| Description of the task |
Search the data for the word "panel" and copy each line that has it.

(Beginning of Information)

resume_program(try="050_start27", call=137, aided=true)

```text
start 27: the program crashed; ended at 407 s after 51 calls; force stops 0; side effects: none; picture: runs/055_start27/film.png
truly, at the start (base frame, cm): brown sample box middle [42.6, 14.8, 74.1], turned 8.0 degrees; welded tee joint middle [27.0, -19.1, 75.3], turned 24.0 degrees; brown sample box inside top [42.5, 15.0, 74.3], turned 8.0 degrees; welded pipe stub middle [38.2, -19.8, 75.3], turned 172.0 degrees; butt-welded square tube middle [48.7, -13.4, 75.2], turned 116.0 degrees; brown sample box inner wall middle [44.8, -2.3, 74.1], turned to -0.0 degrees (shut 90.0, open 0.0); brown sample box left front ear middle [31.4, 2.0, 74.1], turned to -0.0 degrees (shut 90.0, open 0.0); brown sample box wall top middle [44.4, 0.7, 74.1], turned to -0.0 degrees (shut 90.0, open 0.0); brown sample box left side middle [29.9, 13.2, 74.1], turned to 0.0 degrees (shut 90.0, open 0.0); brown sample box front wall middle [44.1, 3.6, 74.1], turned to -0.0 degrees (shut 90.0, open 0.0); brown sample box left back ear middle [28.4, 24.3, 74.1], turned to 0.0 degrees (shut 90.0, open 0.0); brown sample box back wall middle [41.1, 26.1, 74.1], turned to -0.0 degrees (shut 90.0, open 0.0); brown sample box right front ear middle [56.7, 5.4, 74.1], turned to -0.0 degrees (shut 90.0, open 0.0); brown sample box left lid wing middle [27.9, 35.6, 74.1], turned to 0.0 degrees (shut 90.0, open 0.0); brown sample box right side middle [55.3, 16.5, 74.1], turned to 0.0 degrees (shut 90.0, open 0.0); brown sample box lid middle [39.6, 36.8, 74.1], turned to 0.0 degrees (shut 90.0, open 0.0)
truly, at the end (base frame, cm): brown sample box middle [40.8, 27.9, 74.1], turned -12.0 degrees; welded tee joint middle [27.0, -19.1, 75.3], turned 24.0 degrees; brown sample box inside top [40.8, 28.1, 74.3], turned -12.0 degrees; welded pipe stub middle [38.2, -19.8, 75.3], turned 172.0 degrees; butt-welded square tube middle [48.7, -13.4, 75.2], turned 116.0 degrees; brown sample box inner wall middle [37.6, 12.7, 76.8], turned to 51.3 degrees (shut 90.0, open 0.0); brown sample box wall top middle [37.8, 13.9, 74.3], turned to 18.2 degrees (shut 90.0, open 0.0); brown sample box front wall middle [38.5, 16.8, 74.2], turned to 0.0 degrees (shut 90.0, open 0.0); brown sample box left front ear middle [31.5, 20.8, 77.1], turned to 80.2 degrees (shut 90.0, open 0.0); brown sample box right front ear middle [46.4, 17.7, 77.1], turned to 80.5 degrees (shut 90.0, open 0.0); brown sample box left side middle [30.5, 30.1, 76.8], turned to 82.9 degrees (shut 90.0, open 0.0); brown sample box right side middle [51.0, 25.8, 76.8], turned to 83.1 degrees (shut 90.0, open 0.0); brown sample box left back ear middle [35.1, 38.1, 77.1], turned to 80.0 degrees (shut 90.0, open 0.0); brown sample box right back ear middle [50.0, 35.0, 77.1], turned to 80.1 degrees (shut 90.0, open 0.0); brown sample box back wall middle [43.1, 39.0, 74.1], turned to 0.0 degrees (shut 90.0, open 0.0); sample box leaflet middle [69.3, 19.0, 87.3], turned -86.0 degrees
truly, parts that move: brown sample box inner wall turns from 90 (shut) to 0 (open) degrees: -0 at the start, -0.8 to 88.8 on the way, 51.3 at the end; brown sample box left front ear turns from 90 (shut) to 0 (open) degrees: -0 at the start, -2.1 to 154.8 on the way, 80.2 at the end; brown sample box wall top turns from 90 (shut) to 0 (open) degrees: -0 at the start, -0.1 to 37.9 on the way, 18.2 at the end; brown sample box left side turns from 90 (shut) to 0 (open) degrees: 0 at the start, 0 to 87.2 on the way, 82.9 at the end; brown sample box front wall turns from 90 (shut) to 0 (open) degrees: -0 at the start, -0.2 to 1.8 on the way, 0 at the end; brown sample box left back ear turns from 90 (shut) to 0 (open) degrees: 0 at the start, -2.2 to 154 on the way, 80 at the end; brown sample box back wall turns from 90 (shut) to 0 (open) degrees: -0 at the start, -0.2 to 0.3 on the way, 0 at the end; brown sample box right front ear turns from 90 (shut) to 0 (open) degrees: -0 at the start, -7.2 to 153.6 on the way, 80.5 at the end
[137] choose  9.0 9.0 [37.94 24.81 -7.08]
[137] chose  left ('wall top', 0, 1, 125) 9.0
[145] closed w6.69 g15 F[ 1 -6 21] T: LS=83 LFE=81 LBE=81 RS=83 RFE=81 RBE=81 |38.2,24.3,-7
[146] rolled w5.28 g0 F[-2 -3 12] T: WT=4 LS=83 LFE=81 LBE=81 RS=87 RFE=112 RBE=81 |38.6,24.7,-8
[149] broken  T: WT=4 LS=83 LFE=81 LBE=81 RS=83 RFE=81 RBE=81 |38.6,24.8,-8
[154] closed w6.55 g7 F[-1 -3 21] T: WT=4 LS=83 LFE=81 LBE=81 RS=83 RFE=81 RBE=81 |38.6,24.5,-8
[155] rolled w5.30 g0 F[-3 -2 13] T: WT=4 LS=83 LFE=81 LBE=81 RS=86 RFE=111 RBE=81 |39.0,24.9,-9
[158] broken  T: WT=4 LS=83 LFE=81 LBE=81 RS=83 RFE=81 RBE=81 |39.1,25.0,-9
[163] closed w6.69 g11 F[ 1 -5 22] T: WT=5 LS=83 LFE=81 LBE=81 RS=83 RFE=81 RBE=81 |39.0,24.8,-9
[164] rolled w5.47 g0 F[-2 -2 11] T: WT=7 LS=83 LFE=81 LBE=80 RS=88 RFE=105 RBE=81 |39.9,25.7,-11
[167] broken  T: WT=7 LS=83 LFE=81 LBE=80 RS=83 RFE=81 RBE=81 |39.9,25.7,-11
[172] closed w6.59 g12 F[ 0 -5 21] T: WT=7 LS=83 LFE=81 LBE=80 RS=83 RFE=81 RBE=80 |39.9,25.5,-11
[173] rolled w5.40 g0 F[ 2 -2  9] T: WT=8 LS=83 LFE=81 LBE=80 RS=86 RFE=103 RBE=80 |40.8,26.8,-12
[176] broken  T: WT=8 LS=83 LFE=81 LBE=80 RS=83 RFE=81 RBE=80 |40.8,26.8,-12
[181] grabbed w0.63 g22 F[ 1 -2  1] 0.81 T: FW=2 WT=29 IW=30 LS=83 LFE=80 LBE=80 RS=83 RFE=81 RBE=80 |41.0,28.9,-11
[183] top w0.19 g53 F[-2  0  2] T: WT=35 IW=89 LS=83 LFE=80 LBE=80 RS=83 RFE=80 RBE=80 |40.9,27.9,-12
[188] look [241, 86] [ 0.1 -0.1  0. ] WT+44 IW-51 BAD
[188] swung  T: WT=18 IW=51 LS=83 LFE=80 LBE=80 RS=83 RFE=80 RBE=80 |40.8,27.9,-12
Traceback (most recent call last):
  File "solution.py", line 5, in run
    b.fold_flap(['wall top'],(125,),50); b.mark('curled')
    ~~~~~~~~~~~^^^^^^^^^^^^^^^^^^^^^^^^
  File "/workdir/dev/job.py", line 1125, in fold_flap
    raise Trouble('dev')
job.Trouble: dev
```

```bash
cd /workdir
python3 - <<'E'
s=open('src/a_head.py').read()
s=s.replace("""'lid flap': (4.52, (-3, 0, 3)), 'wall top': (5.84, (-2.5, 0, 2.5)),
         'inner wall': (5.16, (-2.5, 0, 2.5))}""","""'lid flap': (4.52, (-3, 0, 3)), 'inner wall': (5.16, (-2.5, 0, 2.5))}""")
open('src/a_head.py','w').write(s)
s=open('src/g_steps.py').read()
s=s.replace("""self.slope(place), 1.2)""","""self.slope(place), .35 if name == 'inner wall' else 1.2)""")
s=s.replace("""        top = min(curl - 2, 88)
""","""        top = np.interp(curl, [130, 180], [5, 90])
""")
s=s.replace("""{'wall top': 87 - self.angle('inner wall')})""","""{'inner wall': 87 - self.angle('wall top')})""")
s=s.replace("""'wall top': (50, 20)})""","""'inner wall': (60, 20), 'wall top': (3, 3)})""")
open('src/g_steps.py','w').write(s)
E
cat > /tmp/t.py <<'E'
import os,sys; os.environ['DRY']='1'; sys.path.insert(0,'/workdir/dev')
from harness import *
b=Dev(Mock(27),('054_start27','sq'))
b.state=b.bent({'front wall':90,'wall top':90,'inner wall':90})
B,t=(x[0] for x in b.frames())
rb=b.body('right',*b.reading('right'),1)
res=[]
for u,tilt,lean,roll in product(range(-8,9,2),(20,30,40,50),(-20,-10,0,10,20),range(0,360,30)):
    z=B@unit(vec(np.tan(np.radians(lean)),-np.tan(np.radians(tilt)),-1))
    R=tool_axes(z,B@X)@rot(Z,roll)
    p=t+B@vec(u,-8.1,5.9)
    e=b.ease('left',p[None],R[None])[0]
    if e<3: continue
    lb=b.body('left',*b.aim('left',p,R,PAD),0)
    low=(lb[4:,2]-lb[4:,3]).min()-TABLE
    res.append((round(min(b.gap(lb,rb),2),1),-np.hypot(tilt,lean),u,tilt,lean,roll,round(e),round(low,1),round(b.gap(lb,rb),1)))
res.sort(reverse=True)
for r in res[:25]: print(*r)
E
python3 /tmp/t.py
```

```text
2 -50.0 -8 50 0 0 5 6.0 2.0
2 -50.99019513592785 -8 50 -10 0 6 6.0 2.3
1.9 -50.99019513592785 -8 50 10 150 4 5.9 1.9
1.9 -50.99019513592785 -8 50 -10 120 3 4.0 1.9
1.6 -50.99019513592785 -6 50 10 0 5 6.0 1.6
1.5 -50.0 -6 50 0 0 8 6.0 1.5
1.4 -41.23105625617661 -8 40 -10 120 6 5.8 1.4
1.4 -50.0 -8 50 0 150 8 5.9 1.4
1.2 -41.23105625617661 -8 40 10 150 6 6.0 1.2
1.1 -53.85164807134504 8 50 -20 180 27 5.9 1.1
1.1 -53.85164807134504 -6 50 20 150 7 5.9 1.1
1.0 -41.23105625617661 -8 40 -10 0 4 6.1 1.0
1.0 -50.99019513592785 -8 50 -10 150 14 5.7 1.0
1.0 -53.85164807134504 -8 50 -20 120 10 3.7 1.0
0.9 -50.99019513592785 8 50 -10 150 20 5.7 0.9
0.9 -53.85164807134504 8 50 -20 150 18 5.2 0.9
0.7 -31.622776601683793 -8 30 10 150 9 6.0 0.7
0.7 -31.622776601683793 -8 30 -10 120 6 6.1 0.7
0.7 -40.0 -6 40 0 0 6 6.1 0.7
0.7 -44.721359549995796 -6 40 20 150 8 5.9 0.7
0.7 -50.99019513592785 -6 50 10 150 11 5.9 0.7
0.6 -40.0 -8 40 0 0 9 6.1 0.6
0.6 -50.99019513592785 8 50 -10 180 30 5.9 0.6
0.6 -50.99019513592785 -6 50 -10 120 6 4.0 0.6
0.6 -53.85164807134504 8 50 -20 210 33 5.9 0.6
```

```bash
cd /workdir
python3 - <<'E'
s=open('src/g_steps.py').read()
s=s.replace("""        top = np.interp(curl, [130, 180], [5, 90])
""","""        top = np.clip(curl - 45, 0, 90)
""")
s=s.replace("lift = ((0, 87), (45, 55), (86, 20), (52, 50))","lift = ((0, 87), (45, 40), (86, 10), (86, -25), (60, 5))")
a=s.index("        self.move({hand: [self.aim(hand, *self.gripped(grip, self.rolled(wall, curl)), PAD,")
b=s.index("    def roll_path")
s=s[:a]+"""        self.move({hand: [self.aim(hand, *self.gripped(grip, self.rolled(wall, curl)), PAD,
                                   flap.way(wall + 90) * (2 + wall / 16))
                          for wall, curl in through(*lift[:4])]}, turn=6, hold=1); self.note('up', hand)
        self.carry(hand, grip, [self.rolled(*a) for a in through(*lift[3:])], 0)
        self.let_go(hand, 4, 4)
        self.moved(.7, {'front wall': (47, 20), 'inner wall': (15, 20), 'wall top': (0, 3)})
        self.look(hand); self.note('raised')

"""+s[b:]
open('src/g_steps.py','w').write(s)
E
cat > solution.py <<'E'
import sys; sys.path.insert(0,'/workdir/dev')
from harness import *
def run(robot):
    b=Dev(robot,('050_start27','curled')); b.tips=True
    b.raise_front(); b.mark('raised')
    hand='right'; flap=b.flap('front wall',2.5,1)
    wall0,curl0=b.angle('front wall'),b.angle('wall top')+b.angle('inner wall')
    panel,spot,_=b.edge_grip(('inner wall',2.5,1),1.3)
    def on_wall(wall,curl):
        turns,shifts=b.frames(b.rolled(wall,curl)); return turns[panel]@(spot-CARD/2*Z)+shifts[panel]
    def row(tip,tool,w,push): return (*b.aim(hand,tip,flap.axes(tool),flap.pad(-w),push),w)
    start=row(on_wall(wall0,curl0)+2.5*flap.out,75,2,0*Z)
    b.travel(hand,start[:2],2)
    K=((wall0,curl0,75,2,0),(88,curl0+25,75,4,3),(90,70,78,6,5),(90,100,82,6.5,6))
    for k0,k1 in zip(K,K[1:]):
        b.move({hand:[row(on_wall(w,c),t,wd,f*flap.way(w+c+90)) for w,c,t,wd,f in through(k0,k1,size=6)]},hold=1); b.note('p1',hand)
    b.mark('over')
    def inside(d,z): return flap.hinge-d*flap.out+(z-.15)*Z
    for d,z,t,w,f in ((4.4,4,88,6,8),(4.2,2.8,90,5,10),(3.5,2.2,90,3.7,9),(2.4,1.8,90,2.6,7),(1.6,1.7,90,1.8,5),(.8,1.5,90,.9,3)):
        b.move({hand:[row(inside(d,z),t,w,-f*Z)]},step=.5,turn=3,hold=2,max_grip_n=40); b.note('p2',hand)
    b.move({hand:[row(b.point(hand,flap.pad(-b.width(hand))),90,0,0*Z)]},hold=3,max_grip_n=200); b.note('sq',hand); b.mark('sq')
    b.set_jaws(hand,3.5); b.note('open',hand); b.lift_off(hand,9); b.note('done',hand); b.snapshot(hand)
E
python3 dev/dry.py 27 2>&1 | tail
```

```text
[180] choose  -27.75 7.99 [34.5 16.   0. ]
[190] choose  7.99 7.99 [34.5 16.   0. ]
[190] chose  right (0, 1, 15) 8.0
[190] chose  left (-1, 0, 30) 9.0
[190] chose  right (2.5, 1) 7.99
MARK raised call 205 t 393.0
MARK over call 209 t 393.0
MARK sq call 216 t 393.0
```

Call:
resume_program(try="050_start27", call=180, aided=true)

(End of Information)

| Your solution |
    panel,spot,_=b.edge_grip(('inner wall',2.5,1),1.3)
        turns,shifts=b.frames(b.rolled(wall,curl)); return turns[panel]@(spot-CARD/2*Z)+shifts[panel]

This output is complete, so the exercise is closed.